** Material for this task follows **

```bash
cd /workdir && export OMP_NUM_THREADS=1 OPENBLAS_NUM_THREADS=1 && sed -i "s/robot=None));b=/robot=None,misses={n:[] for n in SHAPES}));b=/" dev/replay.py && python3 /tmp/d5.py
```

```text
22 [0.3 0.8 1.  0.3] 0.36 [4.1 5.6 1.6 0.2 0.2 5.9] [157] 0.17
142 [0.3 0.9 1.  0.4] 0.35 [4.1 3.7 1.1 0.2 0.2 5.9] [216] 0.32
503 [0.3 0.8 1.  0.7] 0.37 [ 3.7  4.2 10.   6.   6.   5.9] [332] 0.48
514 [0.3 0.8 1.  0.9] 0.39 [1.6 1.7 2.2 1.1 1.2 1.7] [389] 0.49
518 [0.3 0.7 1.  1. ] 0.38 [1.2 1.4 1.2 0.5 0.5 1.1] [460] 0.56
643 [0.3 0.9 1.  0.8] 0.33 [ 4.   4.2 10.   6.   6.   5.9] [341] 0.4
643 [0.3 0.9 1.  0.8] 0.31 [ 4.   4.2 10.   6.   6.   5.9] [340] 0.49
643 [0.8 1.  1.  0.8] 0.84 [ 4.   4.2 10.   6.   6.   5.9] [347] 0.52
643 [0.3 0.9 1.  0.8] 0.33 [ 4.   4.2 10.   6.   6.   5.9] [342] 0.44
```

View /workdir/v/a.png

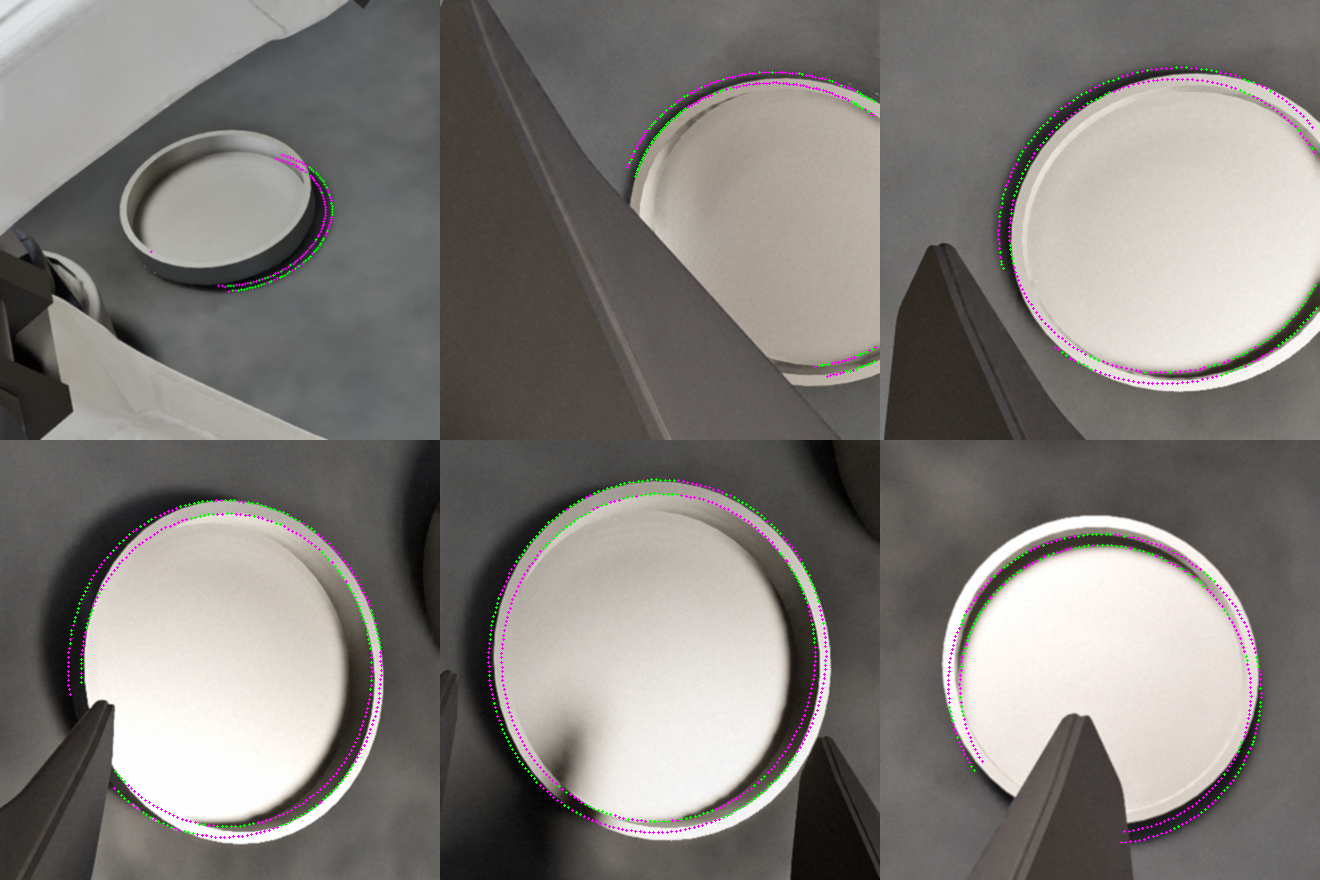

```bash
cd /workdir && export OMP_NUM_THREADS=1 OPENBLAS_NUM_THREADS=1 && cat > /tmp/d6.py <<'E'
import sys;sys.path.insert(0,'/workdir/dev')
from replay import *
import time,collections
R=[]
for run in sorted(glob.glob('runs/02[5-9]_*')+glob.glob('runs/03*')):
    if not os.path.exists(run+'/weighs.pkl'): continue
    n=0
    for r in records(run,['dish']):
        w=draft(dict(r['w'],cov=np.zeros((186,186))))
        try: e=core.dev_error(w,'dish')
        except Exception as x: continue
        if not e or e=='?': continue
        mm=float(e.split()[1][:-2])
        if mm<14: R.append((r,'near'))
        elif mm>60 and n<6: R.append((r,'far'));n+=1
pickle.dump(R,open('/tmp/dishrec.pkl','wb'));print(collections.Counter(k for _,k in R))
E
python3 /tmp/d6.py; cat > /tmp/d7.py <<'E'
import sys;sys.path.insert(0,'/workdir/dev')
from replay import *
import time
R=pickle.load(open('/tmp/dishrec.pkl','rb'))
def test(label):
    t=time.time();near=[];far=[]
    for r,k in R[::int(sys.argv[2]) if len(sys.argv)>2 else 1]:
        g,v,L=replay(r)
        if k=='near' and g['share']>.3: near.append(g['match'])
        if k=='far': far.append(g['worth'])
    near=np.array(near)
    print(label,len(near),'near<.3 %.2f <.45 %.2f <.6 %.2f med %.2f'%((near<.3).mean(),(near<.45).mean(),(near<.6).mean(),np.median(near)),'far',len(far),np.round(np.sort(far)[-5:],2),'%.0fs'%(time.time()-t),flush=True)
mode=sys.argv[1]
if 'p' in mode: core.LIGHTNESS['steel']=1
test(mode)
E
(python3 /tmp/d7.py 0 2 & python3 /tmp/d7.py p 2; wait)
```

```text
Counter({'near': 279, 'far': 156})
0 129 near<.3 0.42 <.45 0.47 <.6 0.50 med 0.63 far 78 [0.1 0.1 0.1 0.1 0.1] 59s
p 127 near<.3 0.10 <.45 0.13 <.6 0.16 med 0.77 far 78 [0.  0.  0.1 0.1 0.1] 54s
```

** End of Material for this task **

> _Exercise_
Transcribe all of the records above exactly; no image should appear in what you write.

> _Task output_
```bash
cd /workdir && export OMP_NUM_THREADS=1 OPENBLAS_NUM_THREADS=1 && sed -i "s/robot=None));b=/robot=None,misses={n:[] for n in SHAPES}));b=/" dev/replay.py && python3 /tmp/d5.py
```

```text
22 [0.3 0.8 1.  0.3] 0.36 [4.1 5.6 1.6 0.2 0.2 5.9] [157] 0.17
142 [0.3 0.9 1.  0.4] 0.35 [4.1 3.7 1.1 0.2 0.2 5.9] [216] 0.32
503 [0.3 0.8 1.  0.7] 0.37 [ 3.7  4.2 10.   6.   6.   5.9] [332] 0.48
514 [0.3 0.8 1.  0.9] 0.39 [1.6 1.7 2.2 1.1 1.2 1.7] [389] 0.49
518 [0.3 0.7 1.  1. ] 0.38 [1.2 1.4 1.2 0.5 0.5 1.1] [460] 0.56
643 [0.3 0.9 1.  0.8] 0.33 [ 4.   4.2 10.   6.   6.   5.9] [341] 0.4
643 [0.3 0.9 1.  0.8] 0.31 [ 4.   4.2 10.   6.   6.   5.9] [340] 0.49
643 [0.8 1.  1.  0.8] 0.84 [ 4.   4.2 10.   6.   6.   5.9] [347] 0.52
643 [0.3 0.9 1.  0.8] 0.33 [ 4.   4.2 10.   6.   6.   5.9] [342] 0.44
```

View /workdir/v/a.png


```bash
cd /workdir && export OMP_NUM_THREADS=1 OPENBLAS_NUM_THREADS=1 && cat > /tmp/d6.py <<'E'
import sys;sys.path.insert(0,'/workdir/dev')
from replay import *
import time,collections
R=[]
for run in sorted(glob.glob('runs/02[5-9]_*')+glob.glob('runs/03*')):
    if not os.path.exists(run+'/weighs.pkl'): continue
    n=0
    for r in records(run,['dish']):
        w=draft(dict(r['w'],cov=np.zeros((186,186))))
        try: e=core.dev_error(w,'dish')
        except Exception as x: continue
        if not e or e=='?': continue
        mm=float(e.split()[1][:-2])
        if mm<14: R.append((r,'near'))
        elif mm>60 and n<6: R.append((r,'far'));n+=1
pickle.dump(R,open('/tmp/dishrec.pkl','wb'));print(collections.Counter(k for _,k in R))
E
python3 /tmp/d6.py; cat > /tmp/d7.py <<'E'
import sys;sys.path.insert(0,'/workdir/dev')
from replay import *
import time
R=pickle.load(open('/tmp/dishrec.pkl','rb'))
def test(label):
    t=time.time();near=[];far=[]
    for r,k in R[::int(sys.argv[2]) if len(sys.argv)>2 else 1]:
        g,v,L=replay(r)
        if k=='near' and g['share']>.3: near.append(g['match'])
        if k=='far': far.append(g['worth'])
    near=np.array(near)
    print(label,len(near),'near<.3 %.2f <.45 %.2f <.6 %.2f med %.2f'%((near<.3).mean(),(near<.45).mean(),(near<.6).mean(),np.median(near)),'far',len(far),np.round(np.sort(far)[-5:],2),'%.0fs'%(time.time()-t),flush=True)
mode=sys.argv[1]
if 'p' in mode: core.LIGHTNESS['steel']=1
test(mode)
E
(python3 /tmp/d7.py 0 2 & python3 /tmp/d7.py p 2; wait)
```

```text
Counter({'near': 279, 'far': 156})
0 129 near<.3 0.42 <.45 0.47 <.6 0.50 med 0.63 far 78 [0.1 0.1 0.1 0.1 0.1] 59s
p 127 near<.3 0.10 <.45 0.13 <.6 0.16 med 0.77 far 78 [0.  0.  0.1 0.1 0.1] 54s
```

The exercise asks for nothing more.